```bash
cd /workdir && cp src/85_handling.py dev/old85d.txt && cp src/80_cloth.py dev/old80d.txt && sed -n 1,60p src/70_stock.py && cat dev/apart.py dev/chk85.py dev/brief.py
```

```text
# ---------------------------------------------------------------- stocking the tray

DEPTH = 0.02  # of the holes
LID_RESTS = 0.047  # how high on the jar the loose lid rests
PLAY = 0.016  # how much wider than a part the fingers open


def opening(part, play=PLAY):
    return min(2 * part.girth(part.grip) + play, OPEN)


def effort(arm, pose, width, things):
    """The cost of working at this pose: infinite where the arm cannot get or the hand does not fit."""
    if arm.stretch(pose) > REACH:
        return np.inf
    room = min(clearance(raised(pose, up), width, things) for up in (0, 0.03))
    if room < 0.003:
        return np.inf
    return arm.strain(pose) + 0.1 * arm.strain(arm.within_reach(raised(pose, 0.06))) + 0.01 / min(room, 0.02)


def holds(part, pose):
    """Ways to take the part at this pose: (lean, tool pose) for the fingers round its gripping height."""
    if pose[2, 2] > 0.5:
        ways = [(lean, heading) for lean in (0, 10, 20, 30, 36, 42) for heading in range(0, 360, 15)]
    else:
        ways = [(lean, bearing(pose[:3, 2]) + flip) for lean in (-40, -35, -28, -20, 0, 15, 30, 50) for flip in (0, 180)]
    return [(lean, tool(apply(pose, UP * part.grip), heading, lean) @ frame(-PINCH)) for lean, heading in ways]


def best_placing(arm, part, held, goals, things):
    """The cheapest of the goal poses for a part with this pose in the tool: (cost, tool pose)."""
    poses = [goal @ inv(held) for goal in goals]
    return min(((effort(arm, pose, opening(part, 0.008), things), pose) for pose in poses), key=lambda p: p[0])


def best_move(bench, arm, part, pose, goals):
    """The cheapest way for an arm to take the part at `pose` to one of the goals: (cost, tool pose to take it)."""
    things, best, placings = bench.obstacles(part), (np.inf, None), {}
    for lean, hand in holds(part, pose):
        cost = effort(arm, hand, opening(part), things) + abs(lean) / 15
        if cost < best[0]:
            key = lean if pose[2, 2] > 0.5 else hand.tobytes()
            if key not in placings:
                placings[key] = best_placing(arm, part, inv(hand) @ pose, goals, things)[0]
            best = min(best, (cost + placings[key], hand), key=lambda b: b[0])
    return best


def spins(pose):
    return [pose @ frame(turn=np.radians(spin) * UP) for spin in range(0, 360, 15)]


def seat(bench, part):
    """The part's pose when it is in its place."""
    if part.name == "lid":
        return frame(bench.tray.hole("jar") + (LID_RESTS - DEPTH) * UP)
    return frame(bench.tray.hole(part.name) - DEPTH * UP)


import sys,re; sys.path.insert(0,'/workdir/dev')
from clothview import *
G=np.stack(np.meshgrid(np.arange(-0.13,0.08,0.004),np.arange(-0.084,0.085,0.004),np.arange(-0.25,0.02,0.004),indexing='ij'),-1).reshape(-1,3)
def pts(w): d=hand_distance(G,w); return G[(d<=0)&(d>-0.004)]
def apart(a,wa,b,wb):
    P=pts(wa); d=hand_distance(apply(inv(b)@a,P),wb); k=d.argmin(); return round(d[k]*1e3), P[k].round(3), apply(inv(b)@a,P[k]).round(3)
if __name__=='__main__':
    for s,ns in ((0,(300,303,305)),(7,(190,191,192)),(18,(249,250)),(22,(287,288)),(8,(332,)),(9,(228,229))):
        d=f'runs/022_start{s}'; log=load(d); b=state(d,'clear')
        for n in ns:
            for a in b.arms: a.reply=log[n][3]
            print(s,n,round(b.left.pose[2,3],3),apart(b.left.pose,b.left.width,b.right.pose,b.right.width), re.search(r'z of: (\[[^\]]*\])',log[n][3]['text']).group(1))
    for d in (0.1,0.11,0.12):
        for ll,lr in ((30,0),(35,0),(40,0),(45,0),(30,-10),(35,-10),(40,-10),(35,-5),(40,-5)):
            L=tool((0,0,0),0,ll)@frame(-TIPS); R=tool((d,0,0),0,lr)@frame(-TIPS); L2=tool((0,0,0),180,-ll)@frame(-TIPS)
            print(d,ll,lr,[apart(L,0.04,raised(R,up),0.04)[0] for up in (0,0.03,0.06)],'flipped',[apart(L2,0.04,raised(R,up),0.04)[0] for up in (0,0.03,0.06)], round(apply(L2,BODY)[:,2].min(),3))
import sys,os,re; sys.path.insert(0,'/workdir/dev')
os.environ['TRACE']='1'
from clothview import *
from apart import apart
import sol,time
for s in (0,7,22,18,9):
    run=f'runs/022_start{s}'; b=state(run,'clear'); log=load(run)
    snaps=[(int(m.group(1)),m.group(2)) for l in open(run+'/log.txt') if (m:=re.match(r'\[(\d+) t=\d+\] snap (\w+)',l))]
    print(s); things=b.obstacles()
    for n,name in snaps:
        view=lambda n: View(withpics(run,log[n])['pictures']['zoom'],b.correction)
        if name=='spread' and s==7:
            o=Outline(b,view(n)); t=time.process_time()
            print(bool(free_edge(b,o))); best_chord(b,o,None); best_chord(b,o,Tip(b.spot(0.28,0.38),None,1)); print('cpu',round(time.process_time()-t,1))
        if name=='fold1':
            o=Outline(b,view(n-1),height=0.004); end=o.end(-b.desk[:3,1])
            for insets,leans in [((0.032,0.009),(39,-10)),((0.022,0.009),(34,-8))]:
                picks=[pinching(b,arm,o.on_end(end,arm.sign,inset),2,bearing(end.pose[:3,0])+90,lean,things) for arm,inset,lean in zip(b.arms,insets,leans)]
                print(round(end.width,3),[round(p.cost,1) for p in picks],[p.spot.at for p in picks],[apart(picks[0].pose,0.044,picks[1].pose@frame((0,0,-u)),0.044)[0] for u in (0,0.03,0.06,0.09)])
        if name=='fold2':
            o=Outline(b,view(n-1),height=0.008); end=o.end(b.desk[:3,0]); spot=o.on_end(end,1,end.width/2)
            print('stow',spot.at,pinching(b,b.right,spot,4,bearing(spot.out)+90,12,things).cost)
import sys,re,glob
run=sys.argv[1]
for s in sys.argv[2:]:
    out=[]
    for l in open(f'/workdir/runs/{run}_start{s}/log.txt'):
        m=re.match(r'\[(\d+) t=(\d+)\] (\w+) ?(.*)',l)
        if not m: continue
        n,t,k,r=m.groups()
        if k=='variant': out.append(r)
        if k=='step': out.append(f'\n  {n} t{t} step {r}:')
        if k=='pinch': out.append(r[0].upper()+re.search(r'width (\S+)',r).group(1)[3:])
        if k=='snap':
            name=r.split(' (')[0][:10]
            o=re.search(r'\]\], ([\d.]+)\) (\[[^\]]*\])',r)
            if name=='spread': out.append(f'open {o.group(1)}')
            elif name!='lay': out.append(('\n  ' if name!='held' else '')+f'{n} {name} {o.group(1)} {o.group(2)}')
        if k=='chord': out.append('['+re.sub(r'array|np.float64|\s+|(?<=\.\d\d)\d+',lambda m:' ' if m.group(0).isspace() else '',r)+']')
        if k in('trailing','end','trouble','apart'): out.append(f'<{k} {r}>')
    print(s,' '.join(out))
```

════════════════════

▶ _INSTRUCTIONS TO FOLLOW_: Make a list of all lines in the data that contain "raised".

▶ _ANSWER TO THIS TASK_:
    room = min(clearance(raised(pose, up), width, things) for up in (0, 0.03))
    return arm.strain(pose) + 0.1 * arm.strain(arm.within_reach(raised(pose, 0.06))) + 0.01 / min(room, 0.02)
            print(d,ll,lr,[apart(L,0.04,raised(R,up),0.04)[0] for up in (0,0.03,0.06)],'flipped',[apart(L2,0.04,raised(R,up),0.04)[0] for up in (0,0.03,0.06)], round(apply(L2,BODY)[:,2].min(),3))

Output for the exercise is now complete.